Со временем деревянные дома в городе заменили каменными, а кривые улочки выровняли. Теперь они пересекались под прямыми углами, создав так называемую регулярную планировку.
Самыми узнаваемыми выглядели домики военных поселян, составляющие половину городской постройки. Они строились по типовому проекту — белоснежные, под красной черепичной крышей, фасад в три окна. Из зданий самыми известными была Городская дума, Путевой дворец, где останавливался император, Соборная церковь, храм Николая Чудотворца, корпус топографов, театр, парк. У реки, которая носила название Северский Донец, построили искусственные гроты, беседки и широкие лестницы.
Днем местные лавки и мастерские едва успевали выполнять заказы приезжающей публики, а по вечерам почти в каждом офицерском доме устраивали званые ужины. Шампанское, водка и коньяк текли рекой. Тем более, немалым спросом пользовалось и местное вино. В 18-м веке вокруг города устроили виноградники, самые северные в России.
— Наш эскадрон стоит в летнем лагере у деревеньки Васильев Хутор.
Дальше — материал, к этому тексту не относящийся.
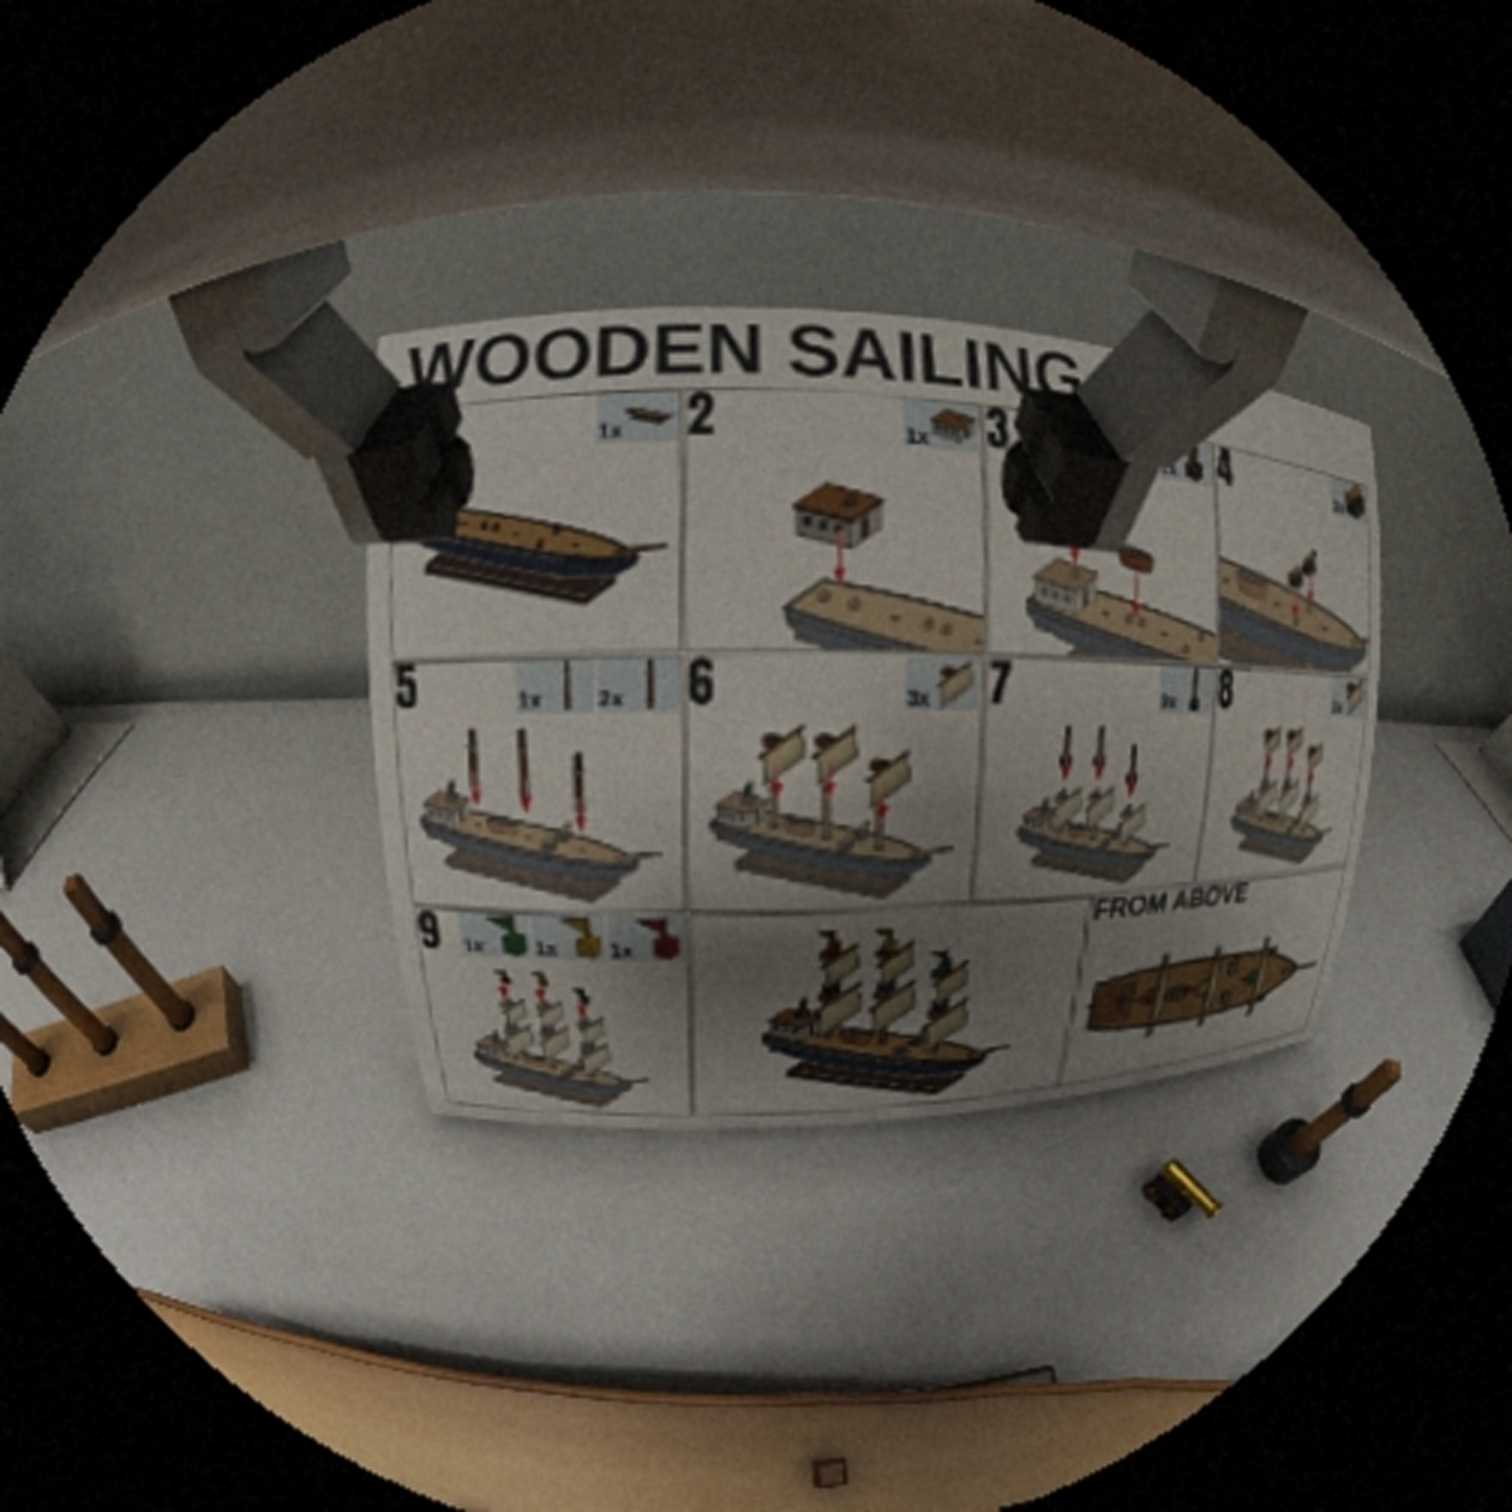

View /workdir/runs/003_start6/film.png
До него шесть верст, — сообщил мне Тельнов, когда мы покинули здание штаба и выбрались на улицу. Вестовой подвел нам двух коней — Хана, принадлежащего моему командиру и Канонаду, одну из полковых кобыл. Александрийские гусары использовали коней исключительно вороной масти. И лишь трубачи восседали на светло-серых рысаках. — Прикажи, чтобы твои вещи туда доставили.
Мы забрались в седла и неторопливо отправились по городу, знакомясь с достопримечательностями. За нами, немного отстав, двигался денщик ротмистра — гусар Семен Прохоров. В нашей форме, черное с белым, вид он имел лихой.
— Театр, церковь, вдова Попова, ресторация «Вавилон», — по-военному кратно пояснял Тельнов, не забывая улыбаться симпатичным дамам. Городские улицы казались широкими и чистыми, по крайней мере, в центре. Множество чиновников и помещиков катались в колясках или прогуливались пешком. Юные барышни посматривали в нашу сторону с интересом, кокетничая и одновременно делая вид, что они недоступны, как Луна. Из-за обилия лошадей, тут и там на мостовых лежали конские яблоки, но дворники быстренько с ними справлялись.
Военные виднелись на каждом углу. Мы часто останавливались, ротмистр здоровался и представлял меня. Познакомившись с капитаном Воронцовым из 141-го Можайского пехотного полка, который оказался то ли пятнадцатым, то ли семнадцатым в списке, я понял, что напрочь забыл всех тех, кто шел до него.
— Да-да, в первые дни обилие офицеров заставляет мучительно запоминать их имена, — кажется, Тельнов сообразил, о чем я думаю. — В сущности, все это вздор. Человека запомнить не сложнее, чем коня, к примеру. Тем более и по интеллекту многие из нас недалеко ушли друг от друга, — он громко захохотал, весьма собой довольный.
— Кто от кого ушел? Люди от людей или люди от коней?
— Не принципиально. Через неделю ты почувствуешь себя, как дома.
— Я уже чувствую себя как дома.
— Превосходно. Ты славный корнет, Соколов.